Sunday, September 15, 2013

Atom Interferometry in a 10 Meter Atomic Fountain

[From left to right] Mark Kasevich; the 10 m fountain team in 2013: Alex Sugarbaker, Tim Kovachy, Jason Hogan, Susannah Dickerson, Sheng-wey Chiow; and Dave Johnson

Authors: Alex Sugarbaker, Susannah M. Dickerson, Jason M. Hogan, David M. S. Johnson, and Mark A. Kasevich

Affiliation: Department of Physics, Stanford University, USA

Link to Kasevich Group Website >>

The equivalence principle states that all objects fall with the same acceleration under the influence of gravity. It is the conceptual foundation of Einstein’s general relativity, but is it true exactly? If not, there are profound implications for our understanding of gravity and the nature of the universe. It is therefore important to continue to test the equivalence principle as precisely as we can.

Galileo reportedly tested it by dropping spheres from the Leaning Tower of Pisa. Apollo astronauts tested it by dropping a hammer and a feather on the moon. More recent measurements have shown that the accelerations of two falling objects differ by no more than one part in 1013 [1, 2]. We aim to test the equivalence principle to one part in 1015 by dropping atoms of two different isotopes of rubidium in a 10 meter tower.

We will precisely measure acceleration differences between the two isotopes using atom interferometry. According to quantum mechanics, atoms are waves. Just as in optical interferometry, it is possible to split and recombine them to form an interference pattern [3, 4, 5]. In our interferometer, we send each atom along two different paths through space – each is in two places at once. When the atom waves are brought back together, the interference pattern depends on the phase difference between the two paths taken.

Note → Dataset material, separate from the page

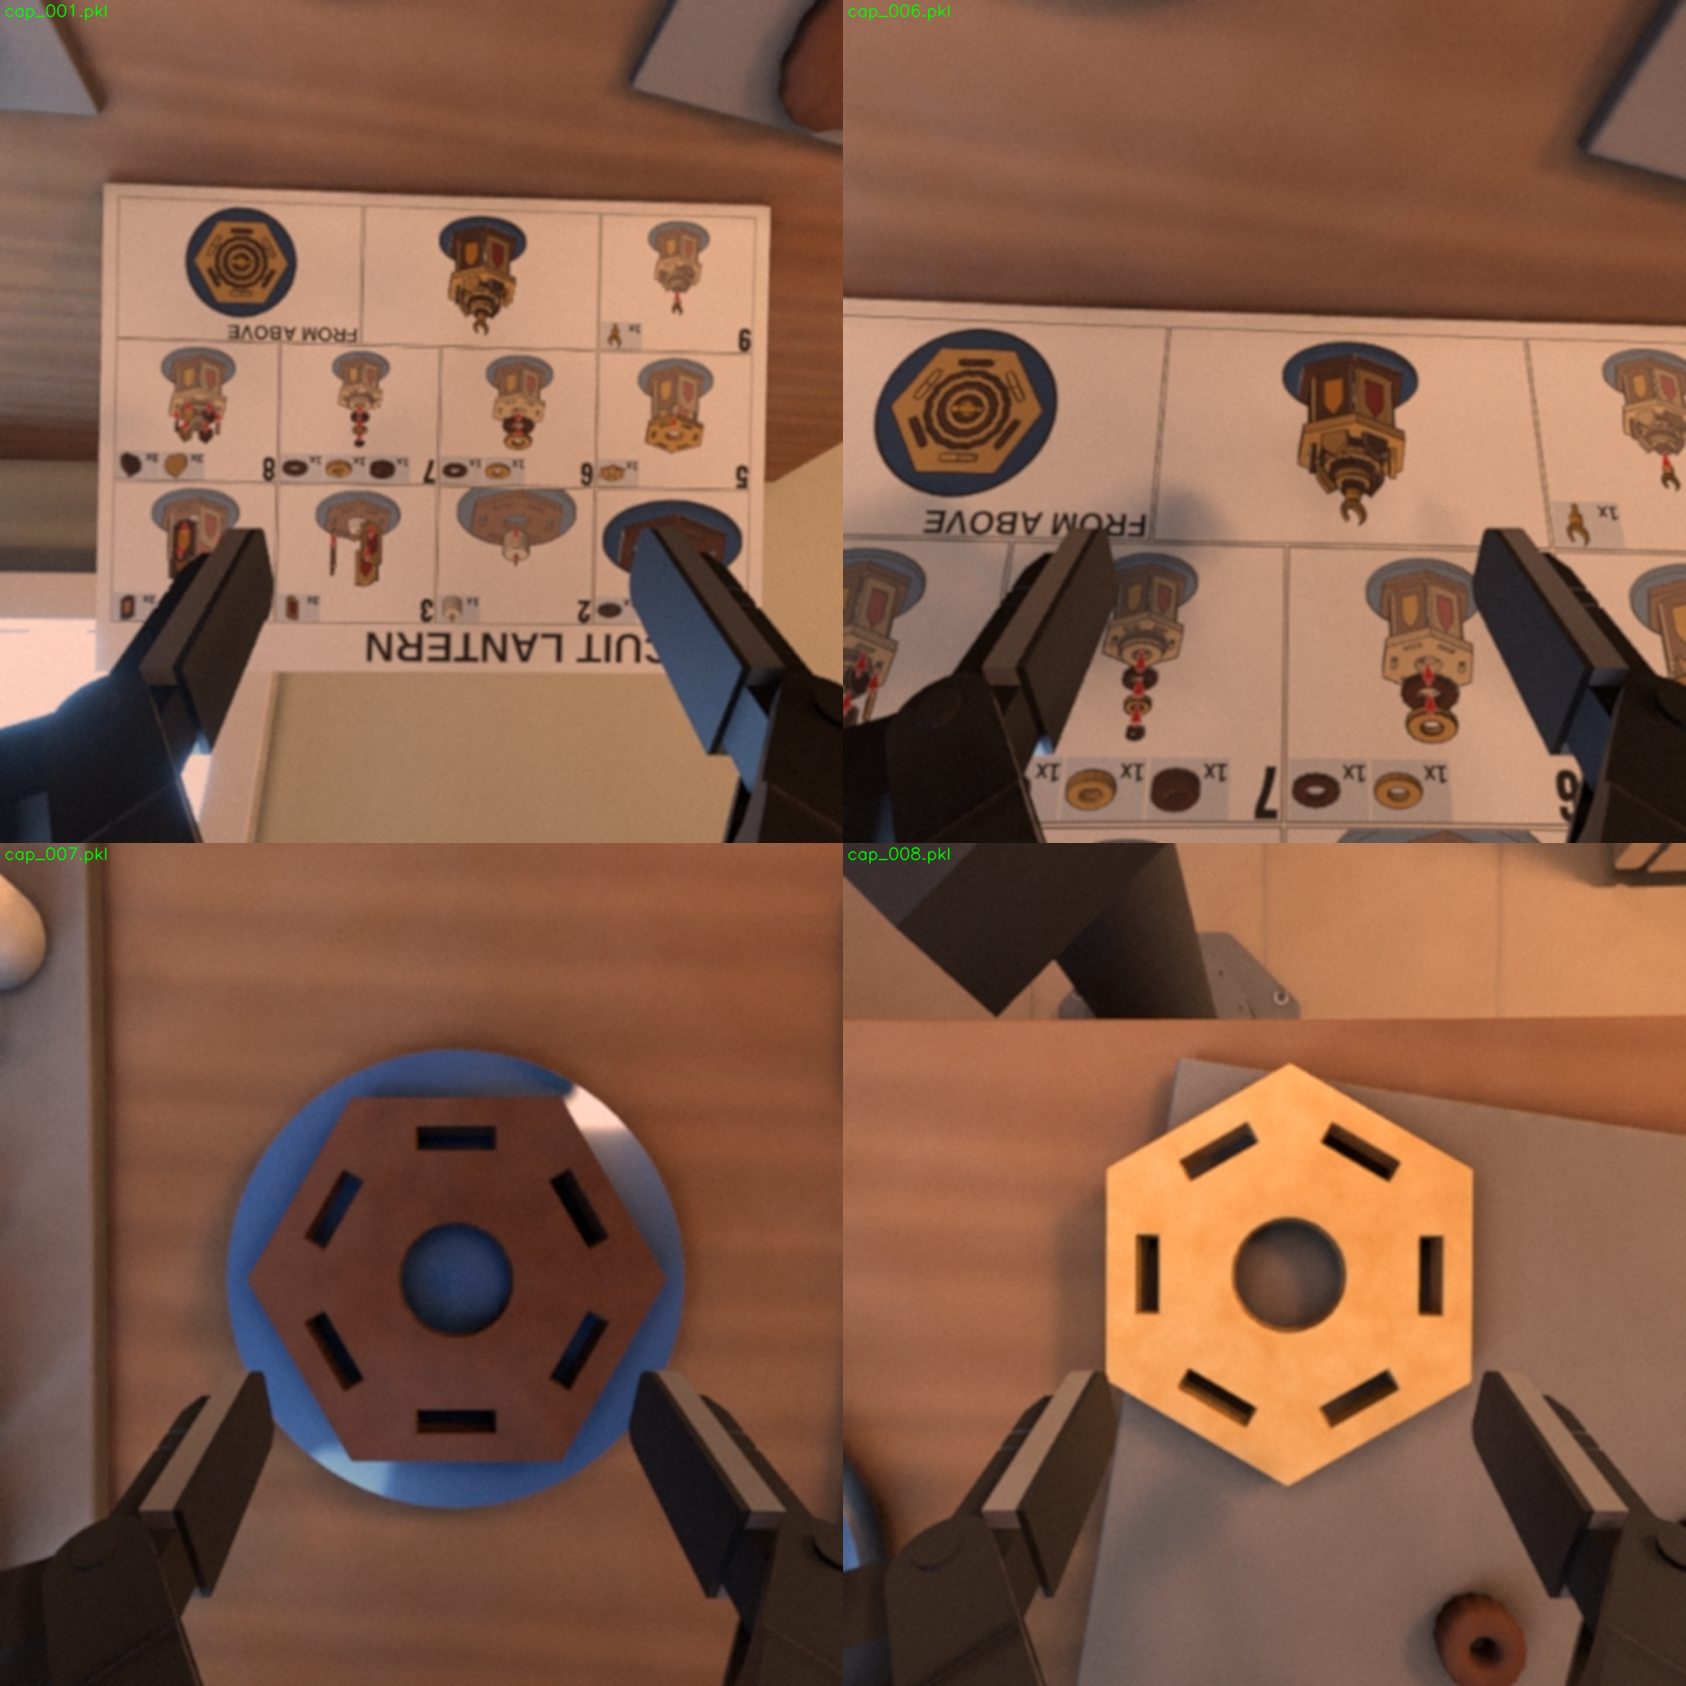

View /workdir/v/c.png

This phase difference in turn depends sensitively on the forces that act differently on the two parts of the atom while they are separated. This sensitivity to forces is what makes atom interferometry so useful. Compact atom interferometers have been made that can precisely measure rotation and acceleration, which can aid in navigation, mineral exploration, and geophysics. Atom interferometers have also measured the gravitational and fine-structure constants [6, 7]. They could also be used to search for gravitational waves [8].

The sensitivity of an atom interferometer increases with longer interferometer durations. Therefore, as recently described in Physical Review Letters [9, 10, 11], we have built an atom interferometer in which 87Rb atoms are separated for 2.3 seconds before being recombined and interfered (Fig. 1). Three times longer than previous records [12], this multiple-second duration is well into the range of macroscopic, human-perceivable timescales. Furthermore, the two halves of each atom are separated by 1.4 centimeters before recombination – that's enough for you to swing your hand between them!

Fig. 1 Photograph of the 10 meter atomic fountain in a pit in the basement of the physics building at Stanford University.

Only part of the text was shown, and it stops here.